2.5. Future Directions
Liquid biopsy using ctDNA sequencing is a fast-growing strategy for HER2 evaluation, particularly when tumor tissue collection is unfeasible. By capturing tumor-derived genomic alterations in plasma, ctDNA analysis may help overcome spatial heterogeneity across metastatic sites. Preliminary studies show 70–90% concordance with tissue HER2 assessment, though sensitivity varies with tumor burden and site [67,68]. Ongoing clinical trials are incorporating ctDNA analyses to refine HER2 assessment, identify resistance mechanisms, and guide treatment decisions, supporting its progressive inclusion in diagnostic workflows [3,69]. Beyond static testing, real-time ctDNA monitoring could enable the dynamic assessment of ERBB2 amplification and emerging resistance alterations, providing a non-invasive strategy for longitudinal tracking of disease evolution [70]. In low- and middle-income countries, HER2 molecular testing is often limited by the restricted availability of validated IHC platforms, dual-probe ISH assays, and next-generation sequencing facilities, resulting in inconsistent diagnostic accuracy and under-identification of eligible patients for targeted therapies [39].
In this context, digital pathology and artificial intelligence (AI) offer complementary solutions to enhance diagnostic standardization and accessibility.

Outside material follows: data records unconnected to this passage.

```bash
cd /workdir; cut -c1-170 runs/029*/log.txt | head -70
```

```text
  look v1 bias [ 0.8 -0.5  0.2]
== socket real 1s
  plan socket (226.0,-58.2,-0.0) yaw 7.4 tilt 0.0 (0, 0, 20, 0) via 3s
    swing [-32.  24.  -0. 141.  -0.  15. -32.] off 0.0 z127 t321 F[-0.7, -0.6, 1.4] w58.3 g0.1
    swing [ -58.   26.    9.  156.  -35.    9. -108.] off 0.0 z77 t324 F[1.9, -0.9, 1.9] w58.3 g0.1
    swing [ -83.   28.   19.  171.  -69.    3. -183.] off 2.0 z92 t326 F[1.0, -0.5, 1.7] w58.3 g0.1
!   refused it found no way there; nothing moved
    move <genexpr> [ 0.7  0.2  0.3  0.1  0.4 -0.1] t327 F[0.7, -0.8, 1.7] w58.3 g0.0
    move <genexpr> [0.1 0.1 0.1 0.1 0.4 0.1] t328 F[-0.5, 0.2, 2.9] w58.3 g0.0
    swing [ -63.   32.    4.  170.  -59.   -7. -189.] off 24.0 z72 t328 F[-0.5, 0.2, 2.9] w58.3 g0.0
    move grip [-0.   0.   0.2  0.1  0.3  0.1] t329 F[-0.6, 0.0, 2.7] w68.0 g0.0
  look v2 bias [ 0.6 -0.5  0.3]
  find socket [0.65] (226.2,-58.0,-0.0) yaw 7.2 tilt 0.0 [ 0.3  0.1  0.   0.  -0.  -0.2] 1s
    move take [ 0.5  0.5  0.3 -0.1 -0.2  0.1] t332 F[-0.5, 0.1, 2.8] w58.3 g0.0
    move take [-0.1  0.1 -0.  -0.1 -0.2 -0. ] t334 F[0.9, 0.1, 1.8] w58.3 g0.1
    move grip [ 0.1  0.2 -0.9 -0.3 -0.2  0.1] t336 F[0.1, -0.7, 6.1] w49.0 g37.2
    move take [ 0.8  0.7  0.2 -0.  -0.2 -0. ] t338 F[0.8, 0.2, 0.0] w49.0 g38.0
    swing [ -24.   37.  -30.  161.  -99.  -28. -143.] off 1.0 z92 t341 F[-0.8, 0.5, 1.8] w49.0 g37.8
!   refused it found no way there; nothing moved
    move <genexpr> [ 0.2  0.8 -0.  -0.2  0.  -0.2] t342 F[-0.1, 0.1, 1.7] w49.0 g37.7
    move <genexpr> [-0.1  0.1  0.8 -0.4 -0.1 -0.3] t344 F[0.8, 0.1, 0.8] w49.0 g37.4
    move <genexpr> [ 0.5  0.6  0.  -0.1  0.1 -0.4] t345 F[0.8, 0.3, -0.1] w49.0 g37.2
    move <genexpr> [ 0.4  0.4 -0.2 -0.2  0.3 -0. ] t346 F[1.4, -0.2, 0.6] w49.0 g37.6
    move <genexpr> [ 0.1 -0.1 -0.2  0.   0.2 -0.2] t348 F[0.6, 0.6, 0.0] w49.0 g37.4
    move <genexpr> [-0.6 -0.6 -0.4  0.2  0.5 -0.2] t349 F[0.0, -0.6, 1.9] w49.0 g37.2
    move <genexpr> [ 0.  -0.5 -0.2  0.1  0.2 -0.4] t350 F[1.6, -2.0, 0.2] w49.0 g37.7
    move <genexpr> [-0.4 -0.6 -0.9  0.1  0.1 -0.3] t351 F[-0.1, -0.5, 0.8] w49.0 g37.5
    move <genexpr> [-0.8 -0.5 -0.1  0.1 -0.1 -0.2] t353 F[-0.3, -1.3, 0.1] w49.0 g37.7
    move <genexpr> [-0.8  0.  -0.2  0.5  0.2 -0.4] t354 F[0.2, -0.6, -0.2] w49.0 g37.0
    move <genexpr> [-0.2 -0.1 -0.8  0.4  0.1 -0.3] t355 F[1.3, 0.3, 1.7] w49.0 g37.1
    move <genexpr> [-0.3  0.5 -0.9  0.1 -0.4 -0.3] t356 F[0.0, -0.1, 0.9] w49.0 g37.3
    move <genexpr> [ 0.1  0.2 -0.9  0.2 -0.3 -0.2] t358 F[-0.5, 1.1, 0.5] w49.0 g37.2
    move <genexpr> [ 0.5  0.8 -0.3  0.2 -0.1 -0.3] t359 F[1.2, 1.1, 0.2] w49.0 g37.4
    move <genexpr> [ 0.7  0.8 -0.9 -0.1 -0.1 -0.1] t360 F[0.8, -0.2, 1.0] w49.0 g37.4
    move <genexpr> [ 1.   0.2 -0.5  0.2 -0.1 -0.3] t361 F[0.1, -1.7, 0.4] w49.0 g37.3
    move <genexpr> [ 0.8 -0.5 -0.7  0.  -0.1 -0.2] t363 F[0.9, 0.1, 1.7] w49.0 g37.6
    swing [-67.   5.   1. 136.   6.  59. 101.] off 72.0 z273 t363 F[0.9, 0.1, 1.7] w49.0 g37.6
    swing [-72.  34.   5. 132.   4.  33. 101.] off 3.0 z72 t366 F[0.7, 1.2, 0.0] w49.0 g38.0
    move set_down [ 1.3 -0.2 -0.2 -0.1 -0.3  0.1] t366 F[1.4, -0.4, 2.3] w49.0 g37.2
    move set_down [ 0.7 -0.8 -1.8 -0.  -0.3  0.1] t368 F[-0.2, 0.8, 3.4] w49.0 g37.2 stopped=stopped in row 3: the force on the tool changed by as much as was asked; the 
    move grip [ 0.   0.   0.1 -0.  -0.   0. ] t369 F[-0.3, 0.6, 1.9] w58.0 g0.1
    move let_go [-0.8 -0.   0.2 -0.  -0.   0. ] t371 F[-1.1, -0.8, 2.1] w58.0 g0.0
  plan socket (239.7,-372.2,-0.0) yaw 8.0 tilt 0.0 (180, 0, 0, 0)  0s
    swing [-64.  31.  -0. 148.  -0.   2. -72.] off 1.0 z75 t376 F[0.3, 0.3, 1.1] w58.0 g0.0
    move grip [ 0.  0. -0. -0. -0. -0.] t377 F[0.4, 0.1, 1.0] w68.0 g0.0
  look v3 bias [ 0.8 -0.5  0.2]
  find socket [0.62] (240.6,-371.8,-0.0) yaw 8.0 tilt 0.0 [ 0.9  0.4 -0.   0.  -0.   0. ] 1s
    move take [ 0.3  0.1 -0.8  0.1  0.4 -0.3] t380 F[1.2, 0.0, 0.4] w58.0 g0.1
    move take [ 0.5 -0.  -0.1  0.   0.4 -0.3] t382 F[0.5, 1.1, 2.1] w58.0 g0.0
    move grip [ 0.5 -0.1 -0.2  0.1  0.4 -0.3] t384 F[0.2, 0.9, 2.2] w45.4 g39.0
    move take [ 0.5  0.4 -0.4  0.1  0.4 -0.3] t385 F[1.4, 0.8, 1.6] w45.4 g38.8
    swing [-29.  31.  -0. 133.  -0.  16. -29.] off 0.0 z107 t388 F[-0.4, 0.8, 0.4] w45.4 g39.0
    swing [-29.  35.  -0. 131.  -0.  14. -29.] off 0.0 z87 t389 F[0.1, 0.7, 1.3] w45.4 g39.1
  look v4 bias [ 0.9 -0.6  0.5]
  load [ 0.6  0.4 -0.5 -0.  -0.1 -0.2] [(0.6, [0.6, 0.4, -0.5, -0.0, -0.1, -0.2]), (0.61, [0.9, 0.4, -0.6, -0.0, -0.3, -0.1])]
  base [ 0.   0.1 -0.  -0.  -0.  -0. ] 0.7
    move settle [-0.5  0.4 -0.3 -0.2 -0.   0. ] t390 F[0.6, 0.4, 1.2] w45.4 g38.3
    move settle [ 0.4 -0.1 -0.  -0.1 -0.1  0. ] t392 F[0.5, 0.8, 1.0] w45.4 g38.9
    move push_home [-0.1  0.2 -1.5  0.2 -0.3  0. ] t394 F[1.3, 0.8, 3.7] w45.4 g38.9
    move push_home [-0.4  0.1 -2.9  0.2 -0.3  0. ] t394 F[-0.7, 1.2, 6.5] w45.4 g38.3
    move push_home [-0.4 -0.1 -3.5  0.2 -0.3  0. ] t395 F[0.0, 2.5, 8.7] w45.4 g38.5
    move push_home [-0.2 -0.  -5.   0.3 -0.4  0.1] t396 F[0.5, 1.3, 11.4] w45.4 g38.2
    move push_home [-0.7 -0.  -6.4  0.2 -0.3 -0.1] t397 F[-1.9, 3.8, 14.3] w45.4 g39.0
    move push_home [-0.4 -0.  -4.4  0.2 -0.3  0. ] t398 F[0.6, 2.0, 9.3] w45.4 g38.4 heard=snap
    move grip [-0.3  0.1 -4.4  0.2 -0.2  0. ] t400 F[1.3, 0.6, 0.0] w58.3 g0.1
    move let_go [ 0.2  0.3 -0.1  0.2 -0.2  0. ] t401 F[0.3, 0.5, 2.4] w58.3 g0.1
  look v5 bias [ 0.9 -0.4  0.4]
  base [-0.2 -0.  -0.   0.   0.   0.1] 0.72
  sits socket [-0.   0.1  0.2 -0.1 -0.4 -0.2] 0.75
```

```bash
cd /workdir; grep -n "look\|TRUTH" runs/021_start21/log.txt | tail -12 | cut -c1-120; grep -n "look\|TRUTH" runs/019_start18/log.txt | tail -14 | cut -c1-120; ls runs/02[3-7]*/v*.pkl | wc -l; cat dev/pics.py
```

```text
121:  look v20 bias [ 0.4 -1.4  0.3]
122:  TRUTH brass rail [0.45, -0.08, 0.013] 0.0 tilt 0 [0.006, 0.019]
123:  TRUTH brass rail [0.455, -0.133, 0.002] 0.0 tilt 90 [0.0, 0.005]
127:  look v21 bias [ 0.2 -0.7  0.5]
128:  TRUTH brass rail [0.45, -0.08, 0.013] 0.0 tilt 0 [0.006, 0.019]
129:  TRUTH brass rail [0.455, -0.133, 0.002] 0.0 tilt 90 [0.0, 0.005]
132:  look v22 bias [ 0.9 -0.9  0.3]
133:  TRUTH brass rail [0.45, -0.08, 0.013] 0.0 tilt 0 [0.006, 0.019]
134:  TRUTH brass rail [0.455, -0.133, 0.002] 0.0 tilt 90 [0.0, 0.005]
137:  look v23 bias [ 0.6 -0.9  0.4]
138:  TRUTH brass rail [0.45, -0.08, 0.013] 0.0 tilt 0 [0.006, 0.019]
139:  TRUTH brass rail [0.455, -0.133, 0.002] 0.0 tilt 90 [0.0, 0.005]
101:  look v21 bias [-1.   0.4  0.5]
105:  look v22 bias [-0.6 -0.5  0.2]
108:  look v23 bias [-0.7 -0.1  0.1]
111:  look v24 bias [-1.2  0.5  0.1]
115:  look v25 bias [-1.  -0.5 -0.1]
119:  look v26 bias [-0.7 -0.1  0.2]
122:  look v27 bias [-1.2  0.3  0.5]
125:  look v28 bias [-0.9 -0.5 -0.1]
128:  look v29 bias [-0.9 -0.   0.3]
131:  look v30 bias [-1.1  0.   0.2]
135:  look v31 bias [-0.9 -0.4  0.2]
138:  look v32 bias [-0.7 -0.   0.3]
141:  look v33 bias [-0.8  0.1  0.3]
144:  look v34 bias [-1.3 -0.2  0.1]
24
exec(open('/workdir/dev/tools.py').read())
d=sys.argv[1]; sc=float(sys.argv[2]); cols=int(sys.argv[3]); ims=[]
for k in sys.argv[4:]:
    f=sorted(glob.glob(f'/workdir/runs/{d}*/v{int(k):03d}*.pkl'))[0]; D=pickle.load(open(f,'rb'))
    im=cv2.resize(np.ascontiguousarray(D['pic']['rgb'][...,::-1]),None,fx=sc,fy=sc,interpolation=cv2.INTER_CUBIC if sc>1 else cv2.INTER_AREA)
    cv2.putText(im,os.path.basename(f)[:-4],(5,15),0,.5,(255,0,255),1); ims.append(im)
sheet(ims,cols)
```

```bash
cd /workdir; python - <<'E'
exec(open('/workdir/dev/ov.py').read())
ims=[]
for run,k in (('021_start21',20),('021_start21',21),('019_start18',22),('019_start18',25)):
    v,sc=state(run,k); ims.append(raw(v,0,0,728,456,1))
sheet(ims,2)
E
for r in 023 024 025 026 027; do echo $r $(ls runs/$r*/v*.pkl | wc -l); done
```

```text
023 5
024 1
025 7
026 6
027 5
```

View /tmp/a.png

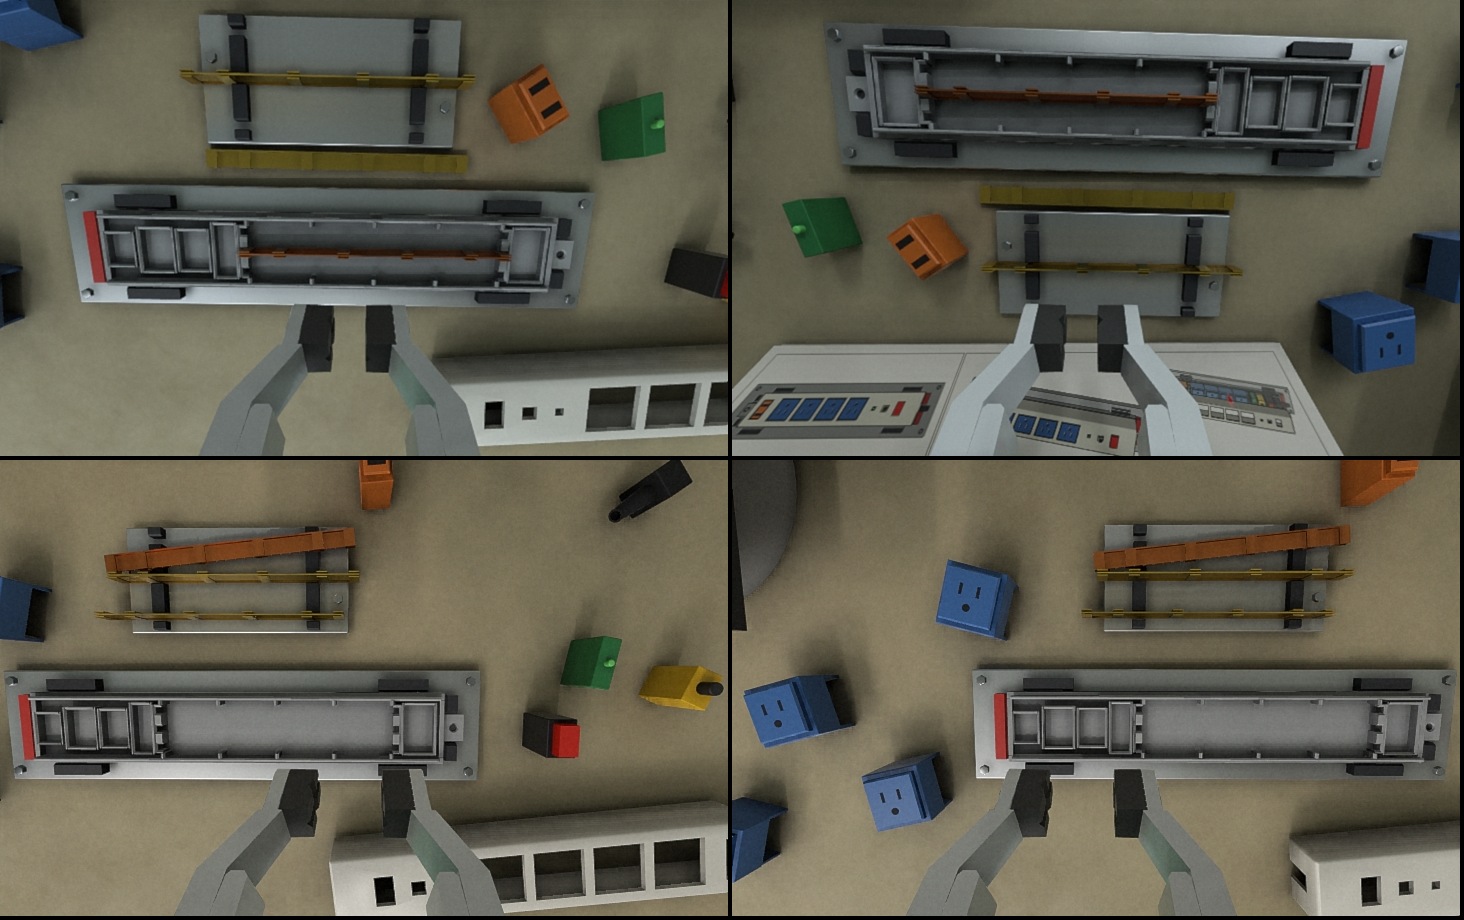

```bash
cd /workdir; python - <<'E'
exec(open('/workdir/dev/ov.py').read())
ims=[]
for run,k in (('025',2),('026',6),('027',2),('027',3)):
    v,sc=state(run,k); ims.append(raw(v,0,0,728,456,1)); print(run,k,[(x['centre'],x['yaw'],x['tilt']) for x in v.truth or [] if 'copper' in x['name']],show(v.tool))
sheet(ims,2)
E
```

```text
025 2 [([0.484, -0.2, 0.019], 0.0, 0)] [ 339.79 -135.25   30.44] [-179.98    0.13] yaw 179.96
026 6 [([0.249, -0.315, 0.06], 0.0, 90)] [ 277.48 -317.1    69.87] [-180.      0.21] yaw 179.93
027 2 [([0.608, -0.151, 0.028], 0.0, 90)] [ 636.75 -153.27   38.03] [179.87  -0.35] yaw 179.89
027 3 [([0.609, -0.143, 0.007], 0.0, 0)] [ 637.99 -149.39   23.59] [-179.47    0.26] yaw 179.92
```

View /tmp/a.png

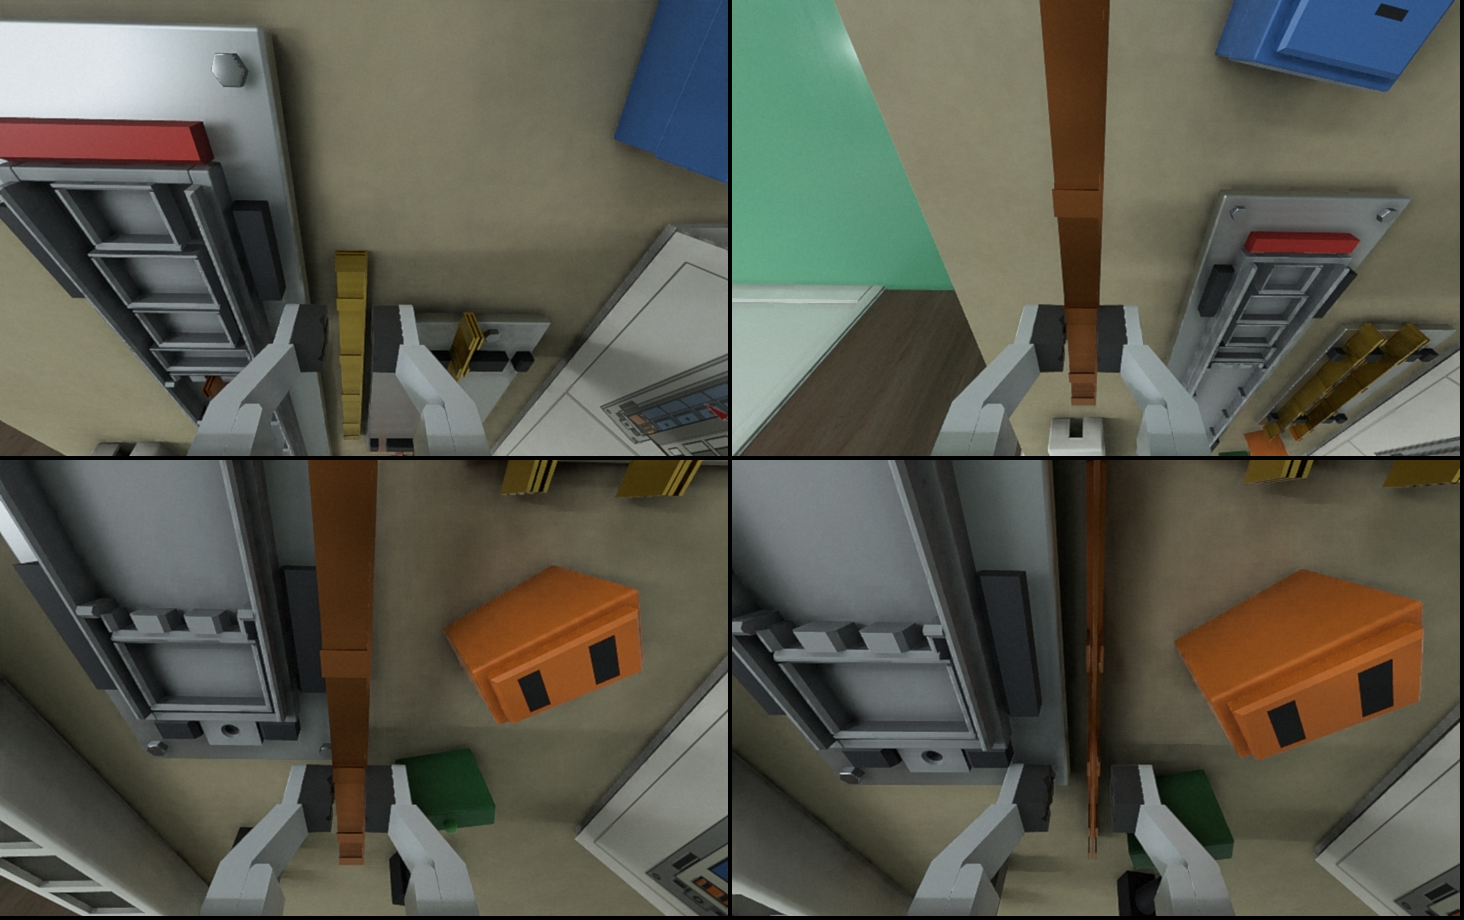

Digital slide analysis enables centralized review, reduces interobserver variability, and improves the reproducibility of HER2 scoring [24,71]. Moreover, recent AI-driven convolutional neural network models have achieved accuracies exceeding 95% in both GC detection and HER2 evaluation [72]. These technologies are particularly valuable amid the growing diagnostic workload and shortage of specialized pathologists, offering a scalable, high-quality approach to HER2 assessment even in resource-limited settings [73].
3. Conclusions
HER2 testing stands at the intersection of pathology, molecular biology, and clinical oncology. Its reliability depends on both technical precision and a deep understanding of tumor heterogeneity. Variability in fixation, antibody selection, and interpretation can still lead to discordant results, emphasizing the importance of standardized, gastric-specific protocols and rigorous quality control programs. Clinically, HER2 remains a key predictive biomarker that guides the use of targeted therapies in advanced disease and, potentially, in early stages. However, its dynamic behavior, shaped by spatial and temporal heterogeneity, could require adaptive reassessment to ensure that treatment decisions reflect current tumor biology.
Looking ahead, integrating HER2 evaluation within molecular and digital frameworks may positively impact disease management. Real-time monitoring through ctDNA and multi-analyte liquid biopsy could allow for the dynamic assessment of ERBB2 amplification and emerging resistance. Meanwhile, AI-assisted pathology offers the potential to enhance diagnostic reproducibility and harmonize HER2 quantification across institutions. By bridging molecular diagnostics with clinical decision-making, HER2 testing would shift from a static baseline classifier to a dynamic instrument for precision oncology in GC.